Statistical analyses
First, we performed a descriptive analysis of quarterly HPV vaccination rates (initiation and completion) throughout the duration of the observation, intervention, and follow-up periods for each of the five study groups. We calculated means and standard deviations for each group at four timepoints: baseline, intervention beginning, intervention completion, and study completion. This descriptive analysis was intended to describe trends over time in each of the study groups.

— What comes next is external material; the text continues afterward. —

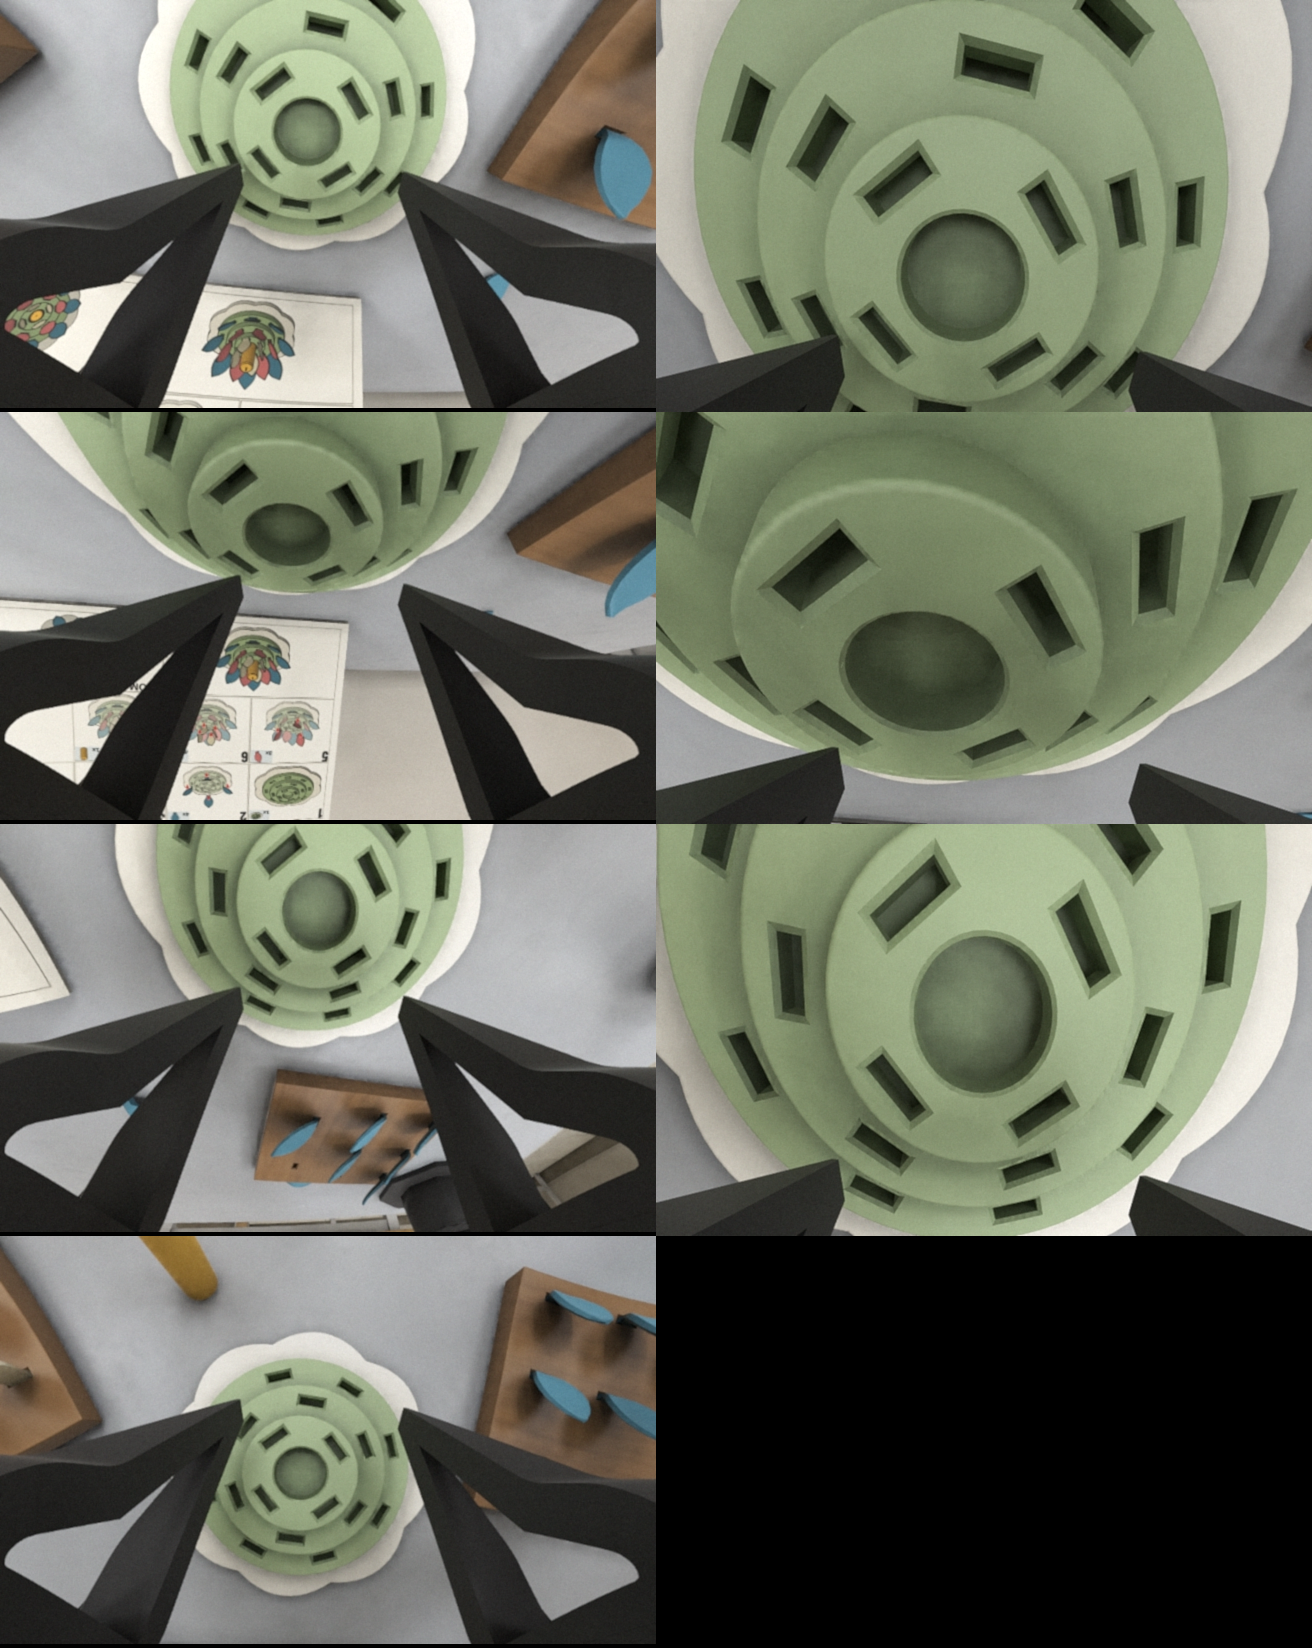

We also conducted a descriptive analysis of change in QICA scores over the course of the study. For this analysis, we calculated mean pre- and post-study QICA score in each of the survey’s domains and overall, calculated ‘change in mean QICA score’ and conducted a two-tailed t-test to assess whether the observed changes were significantly different than the null with alpha > 0.05.
To assess the effect of the intervention, we used mixed-effects Poisson regression models to report incidence rate ratios for vaccination outcomes (i.e., HPV 1 + dose, and HPV UTD). The models account for temporal repeated measures over the study period within clinics and were adjusted to account for baseline differences in clinic population and structure (i.e., specialty, clinic type, number of adolescent patients, %VFC, %non-white, baseline QICA score, and baseline HPV vaccination rate). Utilizing an interrupted time series approach, we report the slopes and intercepts during two time periods (before the intervention and during the intervention and follow-up), as well as the difference in slope between the two time periods. An assumption of the Poisson model is that the mean of the outcome is equivalent to its variance, so we tested for overdispersion and found none. Clustering of clinics based on requested randomization was attempted but lead to model non-convergence so was not included. Statistical significance of p-values was assessed at alpha < 0.05.
As a sensitivity analysis, we repeated the above analysis limiting the sample to “as treated” clinics (i.e., clinics that did not withdraw from the intervention, n = 36 clinics) as opposed to the primary analysis which included all participating clinics (n = 45 clinics), including clinics that withdrew during the study.
Qualitative analysis
We conducted qualitative analyses to better understand and describe the implementation efforts at each clinic. Though a complete qualitative analysis is in progress, relevant contextual features of intervention uptake are included here. Qualitative data were collected by practice facilitators in semi-structured fieldnote logs maintained in REDCap. Fieldnotes included rich descriptions of intervention activities, PDSA cycles, and clinic context. Fieldnotes for all participating clinics were then exported from REDCap to ATLAS.ti for coding, using an a priori codebook. Next, summaries of coded data were populated into a matrix to identify patterns in implementation efforts. Final themes were solidified using a template analysis that classified types PDSA content and categories of facilitation activity. Matrix findings were then mapped to the template to produce final implementation themes for each clinic.
All study activities were approved by Oregon Health & Science University’s Institutional Review Board (IRB #18660).